Sambil senang Tiana menghentikan lelucon kedua Slater hari itu, Penny tenggelam dalam bukunya.

*

*

*

Ketika malam tiba, Penny sabar menunggu Haines dengan Butler Jen.

"Nona Penny, mengapa Anda tidak tinggal di dalam saja dan saya yang akan menunggu Sir Haines?" tawar Butler Jen dengan sikap lembut. "Makan malam akan segera disajikan, lagipula. Dan angin malam masih sedikit dingin."

Penny memberinya senyum cerah. "Tidak apa-apa, Butler Jen. Paman Haines bilang dia akan pulang awal hari ini."

Butler Jen hanya bisa tersenyum tanpa daya. Dia tidak lagi berargumen, tapi tetap saja, dia membalut syal besar di bahu Penny.

"Tetap lebih baik jika kita pastikan Anda tidak akan kedinginan," kata si Pelayan dengan baik dan Penny terharu.

Butler Jen sering sibuk dengan rumah tangga, tapi setiap kali dia melihatnya, dia selalu siap merawatnya. Dia bahkan akan memastikan camilannya sudah siap tepat waktu.

"Terima kasih, Butler Jen." Penny mengangguk, lalu matanya berbinar saat melihat mobil Mercedez perak mendekat.

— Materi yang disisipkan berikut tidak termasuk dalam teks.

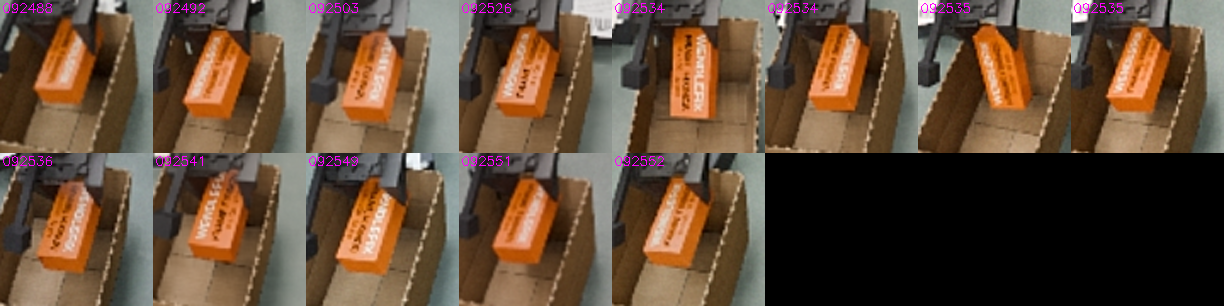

Telinganya terangkat, memperhatikan mobil itu berhenti, dan keluar dari dalamnya adalah Haines. Namun, Charles juga keluar dari sisi lain mobil.

Ketika Charles melihat Penny menunggu, hatinya merasa hangat. Ini adalah kali pertama dia meninggalkan rumah sejak Penny kembali ke rumah mereka.

"Penny, apakah kamu menungguku?!" Charles berlari ke arahnya dengan mata yang penuh antisipasi. "Maaf aku harus menyelesaikan beberapa hal di perusahaan. Aku tidak tahu kamu akan datang mencariku!"

Butler Jen menundukkan matanya, mengetahui Penny bahkan tidak tahu dia perg! Dia menunggu laptopnya!

Penny melihat ke arah Butler Jen dengan canggung lalu ke ayahnya. Melihat dia tampak sangat bahagia, dia tidak tega merusaknya.

"Hehe." Dia memaksakan senyum, tidak menyangkal tapi juga tidak melaburinya dengan kebohongan.

"Betapa baiknya putriku." Charles mengacak-acak rambutnya dan memindahkan pandangan kembali ke Haines. "Kita bicara nanti, Haines."

Haines mengangguk tapi memberi Penny pandangan berarti. Yang terakhir melirik kantong kertas di tangannya, dan dia tahu laptop yang dia beli dalam kondisi bagus.